Tiger, Tiger, Burning Bright, In the Murder of the Night… (The Child by Tiger)

After reading, “The Most Dangerous Game” by Richard Connell, I thought we were mainly done with dark stories for the time being.  I was dead wrong.  “The Child by Tiger” by Thomas Wolfe was an unexpectedly dark and grim story.

The first thing I noticed while reading, was the way the author made it a point to make sure the reader had established that Dick was kind, docile, and a good person.  This was made extremely obvious to me by when Wolfe repeated nearly identical phrases only a couple of paragraphs apart:

“On the table here was always just one object: an old Bible almost worn out by constant use, for Dick was a deeply religious man.”

“He read his bible every night.  It was the only object on his square board table.”

“Sometimes Dick would come out of his little basement room, and his eyes would be red, as if he had been weeping.  We would know, then, that he had been reading his bible.”

Throw in a church scene and more descriptions about how churchgoing Dick was, and voila you have set up your reader to be suspicious of the religiousness of Dick.

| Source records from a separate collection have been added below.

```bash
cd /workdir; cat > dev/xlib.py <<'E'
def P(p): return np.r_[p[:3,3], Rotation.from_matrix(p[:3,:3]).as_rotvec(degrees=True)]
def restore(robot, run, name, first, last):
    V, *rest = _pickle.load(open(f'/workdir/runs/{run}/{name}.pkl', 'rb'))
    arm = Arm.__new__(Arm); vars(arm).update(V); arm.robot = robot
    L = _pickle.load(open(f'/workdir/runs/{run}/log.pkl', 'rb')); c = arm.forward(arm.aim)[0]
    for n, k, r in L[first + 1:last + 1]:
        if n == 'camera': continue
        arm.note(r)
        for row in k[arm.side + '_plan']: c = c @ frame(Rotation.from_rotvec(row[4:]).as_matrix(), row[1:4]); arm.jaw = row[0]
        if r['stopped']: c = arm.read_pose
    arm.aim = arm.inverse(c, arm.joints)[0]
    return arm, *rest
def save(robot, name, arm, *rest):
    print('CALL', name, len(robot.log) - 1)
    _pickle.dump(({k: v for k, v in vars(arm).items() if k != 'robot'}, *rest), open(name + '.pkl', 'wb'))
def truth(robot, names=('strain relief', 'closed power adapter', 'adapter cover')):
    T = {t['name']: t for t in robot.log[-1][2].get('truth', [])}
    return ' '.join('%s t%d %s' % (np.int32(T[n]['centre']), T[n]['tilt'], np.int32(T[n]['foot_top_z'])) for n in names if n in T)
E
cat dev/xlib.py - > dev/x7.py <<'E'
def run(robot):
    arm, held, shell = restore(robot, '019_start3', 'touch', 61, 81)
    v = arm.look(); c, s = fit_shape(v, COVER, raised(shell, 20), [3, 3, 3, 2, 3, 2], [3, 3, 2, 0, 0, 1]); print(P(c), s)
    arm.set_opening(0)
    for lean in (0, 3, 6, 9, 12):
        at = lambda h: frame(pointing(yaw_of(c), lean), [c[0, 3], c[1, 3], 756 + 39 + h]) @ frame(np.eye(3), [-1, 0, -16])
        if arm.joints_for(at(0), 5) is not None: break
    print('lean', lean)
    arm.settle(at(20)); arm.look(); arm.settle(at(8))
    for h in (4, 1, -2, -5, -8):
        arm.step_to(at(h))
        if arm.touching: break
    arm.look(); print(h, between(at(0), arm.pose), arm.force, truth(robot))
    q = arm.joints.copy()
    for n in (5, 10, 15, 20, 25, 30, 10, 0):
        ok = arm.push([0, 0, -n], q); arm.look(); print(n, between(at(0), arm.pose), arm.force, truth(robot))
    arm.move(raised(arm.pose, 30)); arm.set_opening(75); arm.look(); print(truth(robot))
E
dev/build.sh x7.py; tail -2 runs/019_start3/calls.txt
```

The purpose for this was most likely for it to be more of a shock when Dick goes on his lunatic killing spree in a couple of pages, because nobody would assume that a churchgoing Christian would go on a lunatic killing spree in a couple pages.  To be more direct, the author may be giving the audience the unfortunate reminder that, despite all evidence that one is good, or kind, there may be something darker deep down.

What actually set Dick on his killing spree though, partially remains a mystery.  It is obvious that he had been threatening the chef for some time, leading to her eventually quitting.  Once again, her quitting made him angry.  Maybe he was abusing her and upset that she left, and went after her for revenge? In other news, the way he referred to people as “white folk” and spoke constantly about warning the “white folk” that the end was drawing near shows that he had been planning this for some while, and he had some sort of a grudge against whites, possibly because of racism.



3 thoughts on “Tiger, Tiger, Burning Bright, In the Murder of the Night… (The Child by Tiger)

  1. The point you made about the author continuously bringing up his religiousness is worth nothing. Would this be considered a form of parallelism? Parallel structure? I’ve forgotten which one it is. Regardless, because of his repetition of this little fact, it really gets lodged into the readers’ brains, and a bit awkwardly so. It’s so obvious, it’s unnerving.

  2. Interesting blog, but I think that the main point of the story was to show the different parts of one character and not a christian church-goer who goes bad. You see instead of the author pointing fingers at Dick for being a bad person we get to see the many sides to the story. In this way the author can merge together a child and a tiger. The church portrays a child while the gun portrays a tiger. If the author wanted us to define Dick as good or bad, he would have told us so. Instead he left it as a mystery while relying on the characters to explain everything. (Don’t know if that made any sense 😀 ).

  3. I agree 100%. The way the author set up this story made me very suspicious of Dick, from the beginning. It seems to me that Wolfe did this to prepare the readers for Dick’s change of heart/mask/appearance, as he really does seem to change from having the heart of a child to having one of a tiger. But, even though everyone is expecting something to go wrong, the reader still feels like it shouldn’t. Which is what makes it so hard when he does have that change.